Cu promotes formation of clusters serving as nuclei constituting nanocrystals in the soft magnetic alloy through heat treatment. From the viewpoint of obtaining a sufficient effect of promoting cluster formation, the content of Cu is set to 0.5%≤Cu. It is preferable that 0.8%≤Cu, and more preferable that 1.0%≤Cu.

However, when Cu is excessively added, clusters are coarsened, and the refinement of a crystal containing Fe is rather inhibited. From the viewpoint of preventing this, the content of Cu is set to Cu≤2.0%. It is preferable that Cu≤1.5%, and more preferable that Cu≤1.2%.

The soft magnetic alloy according to the present embodiment may contain only at least one selected from the group consisting of Cr, Mn, Ni, and Co in the above predetermined amount and Si, B, Nb, and Cu as essential elements. Further, as an optional element, at least one of P, S, C, or Mo may be contained in a predetermined amount as shown below. In particular, an embodiment containing at least one of P or S is preferable.

P has an effect of preventing coarsening of clusters formed by Cu by coexisting with Cu in the soft magnetic alloy. P exhibits an effect of preventing the coarsening of clusters even when added in a small amount, and therefore, there is no particular lower limit for the content of P. However, when the content is more preferably set to 0.01%≤P and further preferably set to 0.05%≤P, a high addition effect is obtained. Note that P in an amount of less than 0.01% can be regarded as unavoidable impurities.

On the other hand, addition of P in a large amount leads to a decrease in the magnetic properties of the soft magnetic alloy. From the viewpoint of maintaining high magnetic properties, the content of P is preferably set to P≤2.0%.

S improves workability such as punchability when being added to a soft magnetic alloy.
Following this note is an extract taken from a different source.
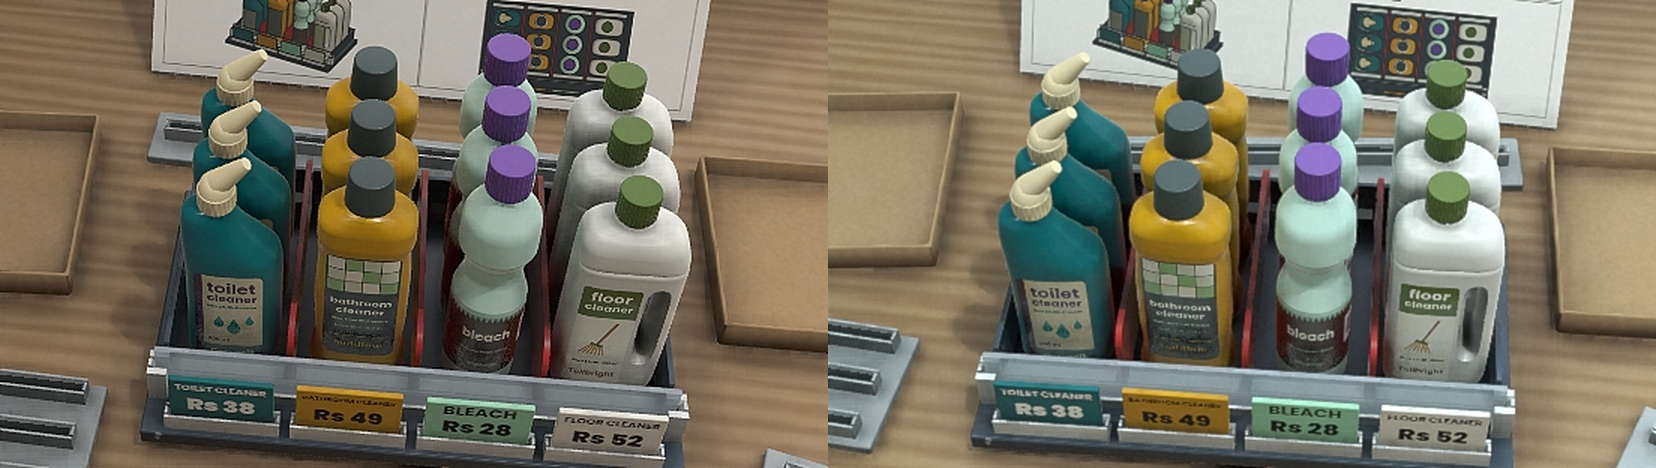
S exhibits an effect of improving the workability even when added in a small amount, and therefore, there is no particular lower limit for the content of S. However, when the content of S is more preferably set to 0.01%≤S and further preferably set to 0.05%≤S, a high addition effect is obtained. Note that S in an amount of less than 0.01% can be regarded as unavoidable impurities.

On the other hand, the addition of S in a large amount leads to a decrease in the magnetic properties of the soft magnetic alloy. From the viewpoint of maintaining high magnetic properties, the content of S is preferably set to S≤0.15%. It is more preferable that S≤0.10%.

C also improves workability such as punchability when being added to a soft magnetic alloy. C exhibits an effect of improving the workability even when added in a small amount, and therefore, there is no particular lower limit for the content of C. However, when the content of C is more preferably set to 0.01%≤C and further preferably set to 0.05%≤C, a high addition effect is obtained. Note that C in an amount of less than 0.01% can be regarded as unavoidable impurities.

On the other hand, the addition of C in a large amount leads to a decrease in the magnetic properties of the soft magnetic alloy. From the viewpoint of maintaining high magnetic properties, the content of C is preferably set to C≤0.30%.